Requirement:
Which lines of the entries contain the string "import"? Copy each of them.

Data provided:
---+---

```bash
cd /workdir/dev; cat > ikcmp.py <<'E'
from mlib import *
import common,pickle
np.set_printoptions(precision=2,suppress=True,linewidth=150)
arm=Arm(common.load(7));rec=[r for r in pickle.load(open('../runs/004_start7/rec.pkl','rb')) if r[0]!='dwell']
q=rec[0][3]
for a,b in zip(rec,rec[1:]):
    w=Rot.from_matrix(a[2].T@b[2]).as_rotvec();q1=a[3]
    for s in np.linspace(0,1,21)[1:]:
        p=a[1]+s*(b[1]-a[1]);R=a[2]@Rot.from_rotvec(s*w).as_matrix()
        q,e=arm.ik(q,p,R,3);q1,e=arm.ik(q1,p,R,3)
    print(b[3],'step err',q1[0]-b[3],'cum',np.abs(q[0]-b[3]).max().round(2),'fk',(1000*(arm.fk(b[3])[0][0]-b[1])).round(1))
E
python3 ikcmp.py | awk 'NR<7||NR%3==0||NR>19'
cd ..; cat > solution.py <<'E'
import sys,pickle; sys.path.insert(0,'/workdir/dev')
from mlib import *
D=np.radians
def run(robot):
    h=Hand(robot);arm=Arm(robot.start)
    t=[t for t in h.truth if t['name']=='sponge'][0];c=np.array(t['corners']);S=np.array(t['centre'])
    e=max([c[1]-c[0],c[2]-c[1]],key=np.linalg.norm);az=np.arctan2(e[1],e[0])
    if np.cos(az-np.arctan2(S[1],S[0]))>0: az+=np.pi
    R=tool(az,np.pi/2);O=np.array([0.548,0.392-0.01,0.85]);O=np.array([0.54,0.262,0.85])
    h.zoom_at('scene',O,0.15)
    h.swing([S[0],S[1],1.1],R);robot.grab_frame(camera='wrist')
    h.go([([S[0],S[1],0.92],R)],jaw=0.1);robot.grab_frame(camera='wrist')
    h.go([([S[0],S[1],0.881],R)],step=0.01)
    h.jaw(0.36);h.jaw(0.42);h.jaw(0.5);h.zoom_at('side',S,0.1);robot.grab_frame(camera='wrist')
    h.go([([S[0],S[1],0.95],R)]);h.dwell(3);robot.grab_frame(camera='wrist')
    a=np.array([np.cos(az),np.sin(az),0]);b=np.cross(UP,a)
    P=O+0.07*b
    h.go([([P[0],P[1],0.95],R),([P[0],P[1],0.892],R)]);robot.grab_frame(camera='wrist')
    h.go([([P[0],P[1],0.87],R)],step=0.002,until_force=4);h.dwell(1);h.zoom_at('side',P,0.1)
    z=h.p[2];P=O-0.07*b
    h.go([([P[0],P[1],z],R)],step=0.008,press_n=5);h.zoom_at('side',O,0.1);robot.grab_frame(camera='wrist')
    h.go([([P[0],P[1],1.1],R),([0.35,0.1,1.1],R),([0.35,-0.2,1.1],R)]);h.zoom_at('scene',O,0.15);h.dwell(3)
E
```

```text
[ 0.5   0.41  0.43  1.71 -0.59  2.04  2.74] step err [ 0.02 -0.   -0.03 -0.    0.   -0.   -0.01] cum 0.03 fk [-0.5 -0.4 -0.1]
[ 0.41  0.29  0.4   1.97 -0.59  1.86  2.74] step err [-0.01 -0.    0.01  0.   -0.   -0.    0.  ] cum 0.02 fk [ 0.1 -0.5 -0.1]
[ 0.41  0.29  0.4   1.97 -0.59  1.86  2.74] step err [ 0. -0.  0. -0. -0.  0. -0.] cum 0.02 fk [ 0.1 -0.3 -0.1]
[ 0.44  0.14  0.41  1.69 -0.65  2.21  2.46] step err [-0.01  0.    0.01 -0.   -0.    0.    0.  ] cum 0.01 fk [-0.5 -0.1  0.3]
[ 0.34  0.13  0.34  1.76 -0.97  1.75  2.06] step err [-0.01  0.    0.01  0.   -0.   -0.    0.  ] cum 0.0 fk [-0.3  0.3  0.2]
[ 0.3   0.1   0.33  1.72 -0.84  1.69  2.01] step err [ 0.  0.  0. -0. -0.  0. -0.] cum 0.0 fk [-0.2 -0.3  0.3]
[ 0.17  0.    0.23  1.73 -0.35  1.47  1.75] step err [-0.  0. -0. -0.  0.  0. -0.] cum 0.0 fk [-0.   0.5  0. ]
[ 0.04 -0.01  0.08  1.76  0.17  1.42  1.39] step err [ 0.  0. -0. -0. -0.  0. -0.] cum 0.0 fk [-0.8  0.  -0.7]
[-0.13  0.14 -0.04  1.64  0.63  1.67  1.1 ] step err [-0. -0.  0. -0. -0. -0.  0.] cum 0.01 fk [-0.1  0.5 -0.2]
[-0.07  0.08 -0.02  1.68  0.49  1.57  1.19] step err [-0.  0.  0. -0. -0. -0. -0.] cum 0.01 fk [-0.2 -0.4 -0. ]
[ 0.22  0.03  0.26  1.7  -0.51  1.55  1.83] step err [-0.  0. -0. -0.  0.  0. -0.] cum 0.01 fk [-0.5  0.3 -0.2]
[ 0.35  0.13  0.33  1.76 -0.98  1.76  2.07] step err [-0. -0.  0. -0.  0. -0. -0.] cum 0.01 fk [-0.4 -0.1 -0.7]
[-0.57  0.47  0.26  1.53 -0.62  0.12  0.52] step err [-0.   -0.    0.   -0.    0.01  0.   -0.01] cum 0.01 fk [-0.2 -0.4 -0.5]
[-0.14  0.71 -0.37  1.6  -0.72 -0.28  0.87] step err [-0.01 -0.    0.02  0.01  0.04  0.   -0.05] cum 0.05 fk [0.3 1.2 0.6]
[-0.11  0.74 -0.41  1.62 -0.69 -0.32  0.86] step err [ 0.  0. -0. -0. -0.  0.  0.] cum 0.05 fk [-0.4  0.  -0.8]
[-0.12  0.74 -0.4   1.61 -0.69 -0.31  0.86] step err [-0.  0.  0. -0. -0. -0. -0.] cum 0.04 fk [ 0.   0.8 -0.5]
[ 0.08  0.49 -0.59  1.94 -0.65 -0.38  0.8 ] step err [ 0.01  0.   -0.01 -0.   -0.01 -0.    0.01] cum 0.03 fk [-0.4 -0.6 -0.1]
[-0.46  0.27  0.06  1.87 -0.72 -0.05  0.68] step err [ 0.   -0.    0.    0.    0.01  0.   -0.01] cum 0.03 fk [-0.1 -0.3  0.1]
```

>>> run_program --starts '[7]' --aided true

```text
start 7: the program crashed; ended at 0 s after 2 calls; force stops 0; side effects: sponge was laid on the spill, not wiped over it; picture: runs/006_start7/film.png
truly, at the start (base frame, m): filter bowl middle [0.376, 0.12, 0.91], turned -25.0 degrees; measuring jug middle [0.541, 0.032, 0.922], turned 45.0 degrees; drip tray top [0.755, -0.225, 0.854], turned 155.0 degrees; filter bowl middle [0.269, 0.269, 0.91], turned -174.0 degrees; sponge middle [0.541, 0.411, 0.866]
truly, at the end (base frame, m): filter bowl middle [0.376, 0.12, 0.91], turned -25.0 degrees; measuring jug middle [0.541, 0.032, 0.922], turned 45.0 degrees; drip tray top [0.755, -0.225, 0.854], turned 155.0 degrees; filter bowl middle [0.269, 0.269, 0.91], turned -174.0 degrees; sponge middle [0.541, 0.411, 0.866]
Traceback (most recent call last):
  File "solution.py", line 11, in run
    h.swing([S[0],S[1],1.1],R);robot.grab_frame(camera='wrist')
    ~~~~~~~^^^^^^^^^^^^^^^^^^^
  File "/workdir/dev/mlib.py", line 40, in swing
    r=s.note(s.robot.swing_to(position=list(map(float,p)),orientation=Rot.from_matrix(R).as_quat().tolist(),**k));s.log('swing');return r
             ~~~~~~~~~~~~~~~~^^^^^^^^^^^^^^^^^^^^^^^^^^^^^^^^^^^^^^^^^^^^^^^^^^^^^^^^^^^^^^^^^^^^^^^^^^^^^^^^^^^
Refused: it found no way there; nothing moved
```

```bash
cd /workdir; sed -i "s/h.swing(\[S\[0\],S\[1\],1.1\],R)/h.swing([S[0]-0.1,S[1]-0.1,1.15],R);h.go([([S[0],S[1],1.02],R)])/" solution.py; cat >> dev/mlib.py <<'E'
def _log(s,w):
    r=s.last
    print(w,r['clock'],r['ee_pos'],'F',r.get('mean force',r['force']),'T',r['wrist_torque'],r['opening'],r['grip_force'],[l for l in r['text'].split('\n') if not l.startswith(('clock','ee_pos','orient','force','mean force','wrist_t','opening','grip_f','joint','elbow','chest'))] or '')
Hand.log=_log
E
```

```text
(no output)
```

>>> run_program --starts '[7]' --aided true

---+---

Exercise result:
from mlib import *
import common,pickle
import sys,pickle; sys.path.insert(0,'/workdir/dev')
from mlib import *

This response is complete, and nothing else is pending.